As a platter of crispy charcoal-grilled lobster, scallops and large tiger prawns are set down in front of us, I hold my napkin tight to keep from tearing off a bite before our server even leaves our table.
Just moments from the honking traffic, the waterfront eatery, Finz, hides behind Beach Rotana on a quiet corner of the hotel’s shore. The view across the water is pristine as it overlooks the sparkling Cleveland Clinic and the tree lined promenade of Maryah Island. A long time staple of the city’s seafood scene, Finz had become somewhat overlooked in the midst of the city’s growth. However, having just reopened after a complete revamp, it now better reflects its personality as a peaceful overwater bungalow, entrenched in big-city luxury and elegance.

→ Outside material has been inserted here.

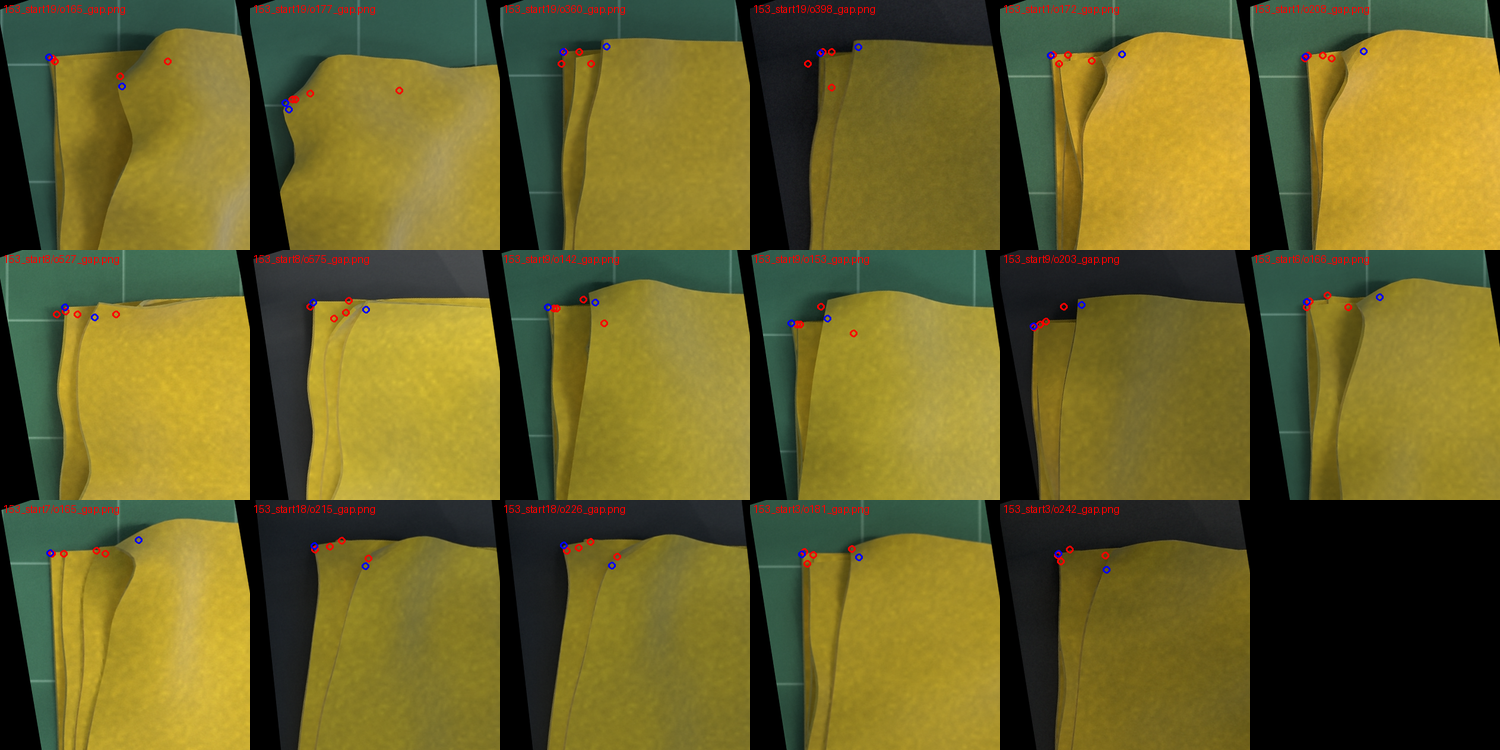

The white wood and natural colours make it feel authentic, while the upbeat lounge music is young and energized. It is an obvious venue for the romantic seafood lovers’ date night, but it cannot be forgotten as an ideal spot for a bright and airy business or leisure lunch. The service is attentive and happy to cater to the needs of any guest, whether wanting to eat and run, or sit and relax enjoying the view for hours.
The serene blue and grey card stock menu is a perfect reflection of Finz’s recent changes and I was thrilled not to have to handle another stuffy, large, fabric book menu. However, the descriptions do not do the food enough justice, as the dishes are interesting and complex, combining textures to create food that is more than just tasty. It keeps your attention.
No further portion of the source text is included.